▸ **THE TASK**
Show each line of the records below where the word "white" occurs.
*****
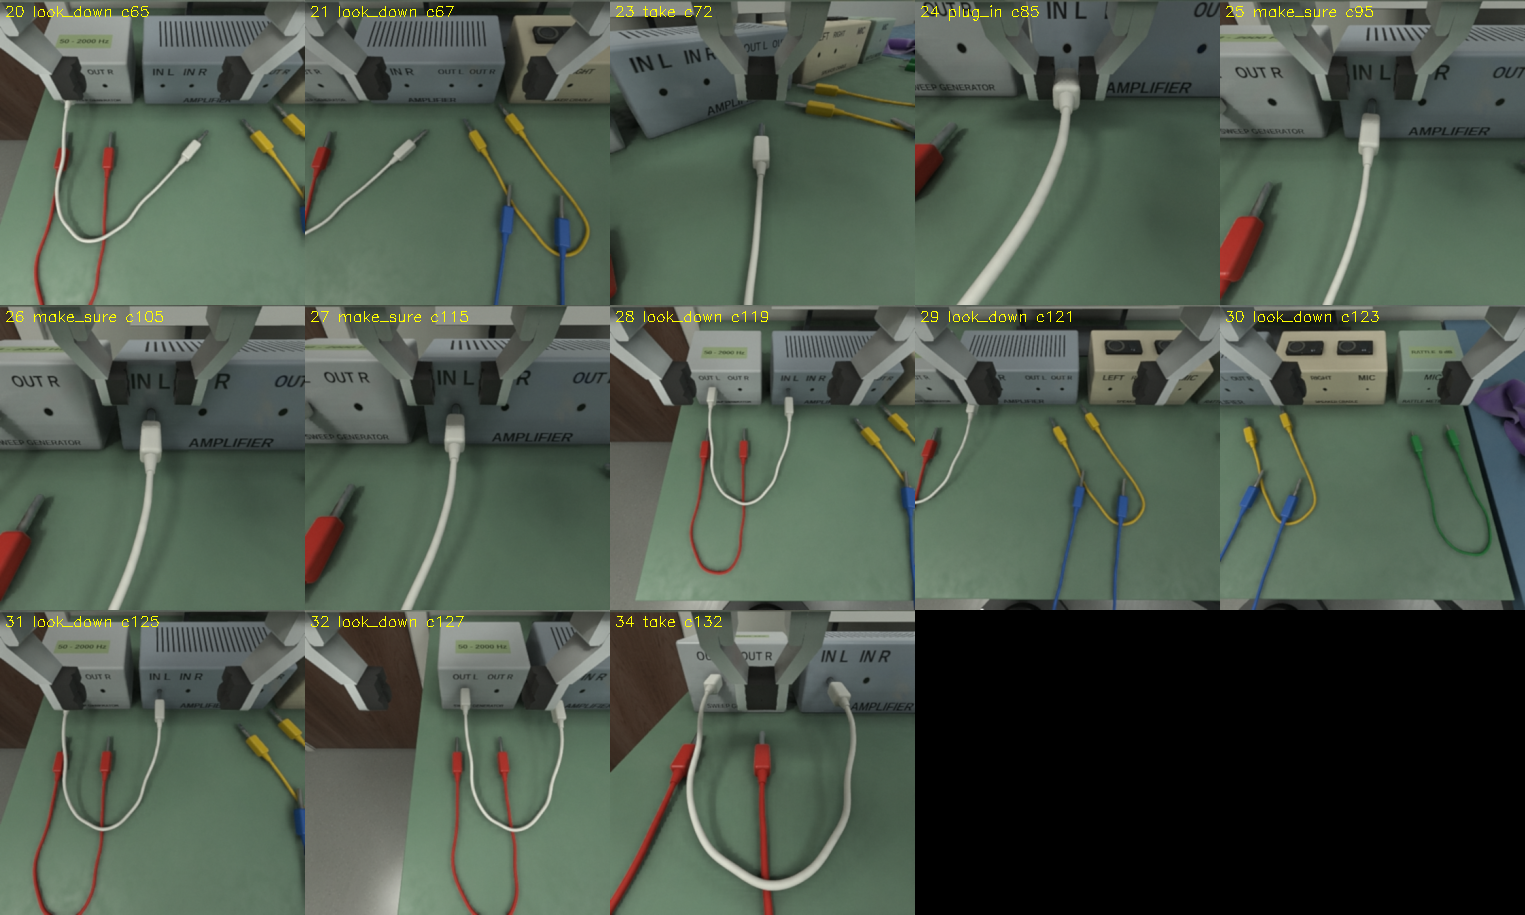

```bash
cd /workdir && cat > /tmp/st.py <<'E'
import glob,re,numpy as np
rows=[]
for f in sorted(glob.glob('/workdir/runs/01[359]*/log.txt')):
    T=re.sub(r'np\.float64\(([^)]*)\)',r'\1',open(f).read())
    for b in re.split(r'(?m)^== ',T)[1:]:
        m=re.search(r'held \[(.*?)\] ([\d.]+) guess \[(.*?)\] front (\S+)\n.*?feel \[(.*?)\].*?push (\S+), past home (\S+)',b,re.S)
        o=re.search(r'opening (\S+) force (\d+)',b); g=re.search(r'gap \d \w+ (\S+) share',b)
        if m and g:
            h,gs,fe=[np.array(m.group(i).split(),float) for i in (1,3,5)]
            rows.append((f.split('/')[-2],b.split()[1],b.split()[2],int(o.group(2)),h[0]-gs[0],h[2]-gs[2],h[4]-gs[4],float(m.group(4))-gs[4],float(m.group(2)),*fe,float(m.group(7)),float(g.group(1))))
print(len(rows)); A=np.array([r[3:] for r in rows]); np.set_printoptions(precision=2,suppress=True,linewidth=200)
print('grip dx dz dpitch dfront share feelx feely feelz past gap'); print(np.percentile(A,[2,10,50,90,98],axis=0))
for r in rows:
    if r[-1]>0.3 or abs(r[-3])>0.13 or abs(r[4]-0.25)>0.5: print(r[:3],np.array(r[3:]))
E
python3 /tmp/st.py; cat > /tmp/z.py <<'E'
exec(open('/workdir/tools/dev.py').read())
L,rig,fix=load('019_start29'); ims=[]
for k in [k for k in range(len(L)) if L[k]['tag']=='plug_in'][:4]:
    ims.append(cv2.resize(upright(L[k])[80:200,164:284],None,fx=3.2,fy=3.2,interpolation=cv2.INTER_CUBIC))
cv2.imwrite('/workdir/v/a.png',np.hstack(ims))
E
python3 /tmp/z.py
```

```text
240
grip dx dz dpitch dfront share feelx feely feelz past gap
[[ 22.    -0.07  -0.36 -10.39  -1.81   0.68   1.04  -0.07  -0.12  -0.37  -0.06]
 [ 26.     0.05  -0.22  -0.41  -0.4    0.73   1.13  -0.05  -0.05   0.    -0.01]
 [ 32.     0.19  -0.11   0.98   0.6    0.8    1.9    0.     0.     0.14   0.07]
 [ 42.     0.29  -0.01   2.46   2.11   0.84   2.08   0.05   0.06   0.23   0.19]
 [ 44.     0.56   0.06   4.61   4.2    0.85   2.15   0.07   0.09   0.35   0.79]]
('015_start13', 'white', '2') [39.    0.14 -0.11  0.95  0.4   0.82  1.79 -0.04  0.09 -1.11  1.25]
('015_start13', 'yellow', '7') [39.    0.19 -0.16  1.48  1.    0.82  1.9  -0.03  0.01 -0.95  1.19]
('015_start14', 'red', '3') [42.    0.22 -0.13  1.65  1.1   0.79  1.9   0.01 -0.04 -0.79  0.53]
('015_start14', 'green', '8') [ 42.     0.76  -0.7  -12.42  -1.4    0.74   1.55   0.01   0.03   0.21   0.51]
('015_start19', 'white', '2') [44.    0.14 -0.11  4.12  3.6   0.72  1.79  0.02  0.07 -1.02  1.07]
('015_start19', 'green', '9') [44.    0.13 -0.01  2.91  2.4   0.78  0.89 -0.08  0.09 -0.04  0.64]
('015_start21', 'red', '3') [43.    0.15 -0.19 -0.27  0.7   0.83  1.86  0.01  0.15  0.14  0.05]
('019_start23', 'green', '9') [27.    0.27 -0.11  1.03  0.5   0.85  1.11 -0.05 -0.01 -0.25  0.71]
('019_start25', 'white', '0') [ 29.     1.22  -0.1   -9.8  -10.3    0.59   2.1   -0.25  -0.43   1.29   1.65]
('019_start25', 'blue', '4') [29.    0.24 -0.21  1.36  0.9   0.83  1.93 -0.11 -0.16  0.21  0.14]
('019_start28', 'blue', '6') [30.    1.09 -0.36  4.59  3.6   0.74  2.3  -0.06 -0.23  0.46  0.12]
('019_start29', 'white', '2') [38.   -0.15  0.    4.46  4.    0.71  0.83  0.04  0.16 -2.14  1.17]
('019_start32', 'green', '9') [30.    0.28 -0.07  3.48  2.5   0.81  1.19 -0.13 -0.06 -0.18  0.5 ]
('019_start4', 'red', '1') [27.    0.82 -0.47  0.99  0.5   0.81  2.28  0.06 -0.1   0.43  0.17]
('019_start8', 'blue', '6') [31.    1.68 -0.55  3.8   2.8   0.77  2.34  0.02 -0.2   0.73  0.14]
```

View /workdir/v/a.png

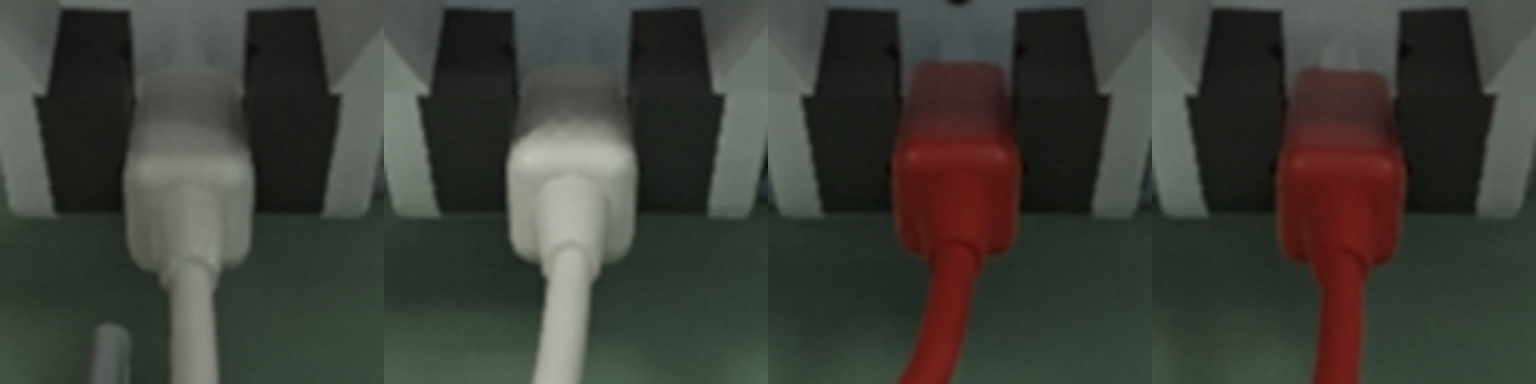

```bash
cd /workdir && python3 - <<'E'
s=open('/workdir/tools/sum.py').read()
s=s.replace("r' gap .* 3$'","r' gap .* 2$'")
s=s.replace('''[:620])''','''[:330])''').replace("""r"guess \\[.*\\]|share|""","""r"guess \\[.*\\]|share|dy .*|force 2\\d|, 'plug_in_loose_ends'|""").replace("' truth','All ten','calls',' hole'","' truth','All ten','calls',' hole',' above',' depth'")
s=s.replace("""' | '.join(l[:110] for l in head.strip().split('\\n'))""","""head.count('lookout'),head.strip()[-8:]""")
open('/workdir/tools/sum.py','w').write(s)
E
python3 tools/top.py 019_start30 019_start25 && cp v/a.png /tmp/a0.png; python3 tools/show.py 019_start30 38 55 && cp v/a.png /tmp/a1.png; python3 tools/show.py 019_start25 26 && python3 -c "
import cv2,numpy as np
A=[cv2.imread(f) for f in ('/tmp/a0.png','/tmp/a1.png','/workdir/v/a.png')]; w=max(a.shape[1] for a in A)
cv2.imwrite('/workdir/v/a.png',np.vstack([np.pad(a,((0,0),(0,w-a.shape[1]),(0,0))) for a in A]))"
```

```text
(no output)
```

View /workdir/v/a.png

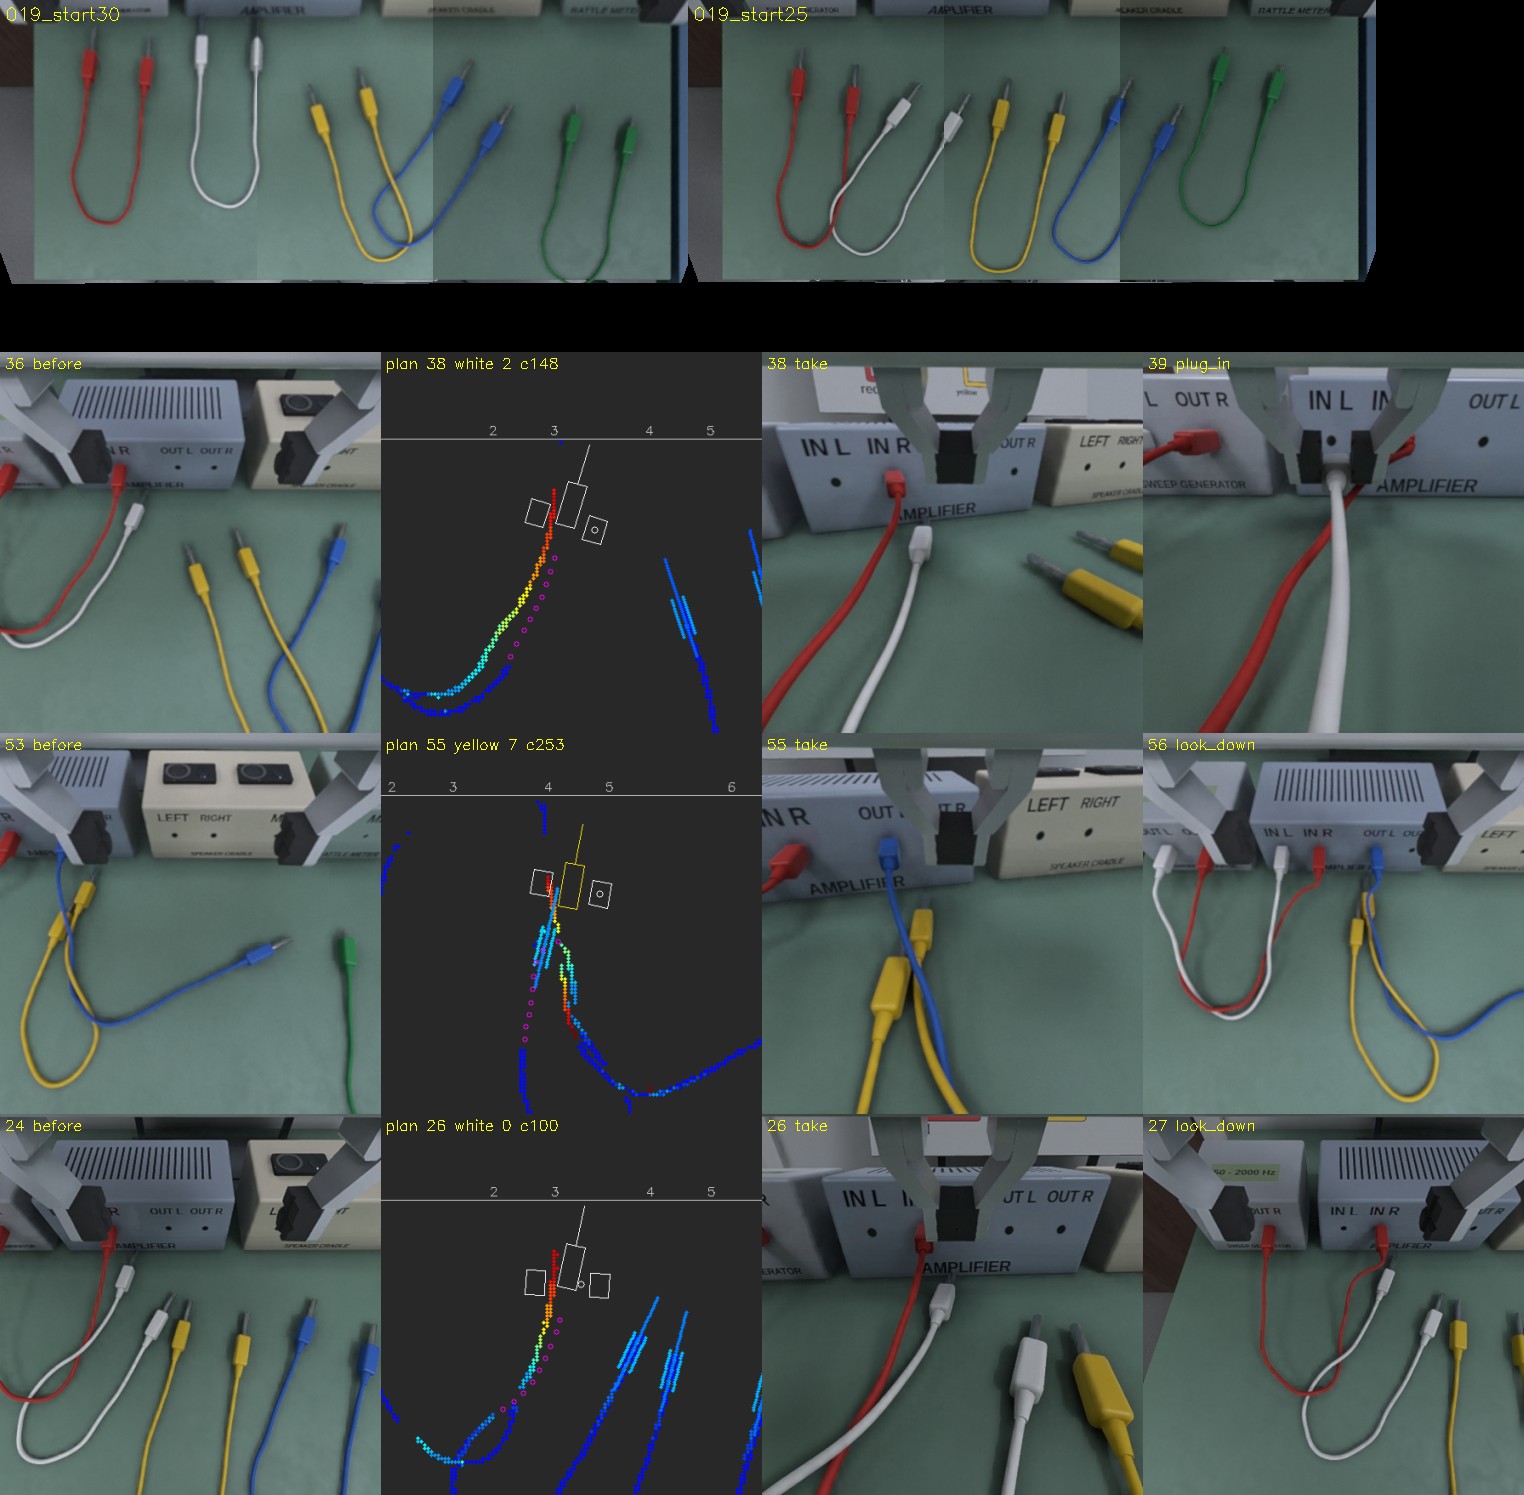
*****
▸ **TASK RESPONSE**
('015_start13', 'white', '2') [39.    0.14 -0.11  0.95  0.4   0.82  1.79 -0.04  0.09 -1.11  1.25]
('015_start19', 'white', '2') [44.    0.14 -0.11  4.12  3.6   0.72  1.79  0.02  0.07 -1.02  1.07]
('019_start25', 'white', '0') [ 29.     1.22  -0.1   -9.8  -10.3    0.59   2.1   -0.25  -0.43   1.29   1.65]
('019_start29', 'white', '2') [38.   -0.15  0.    4.46  4.    0.71  0.83  0.04  0.16 -2.14  1.17]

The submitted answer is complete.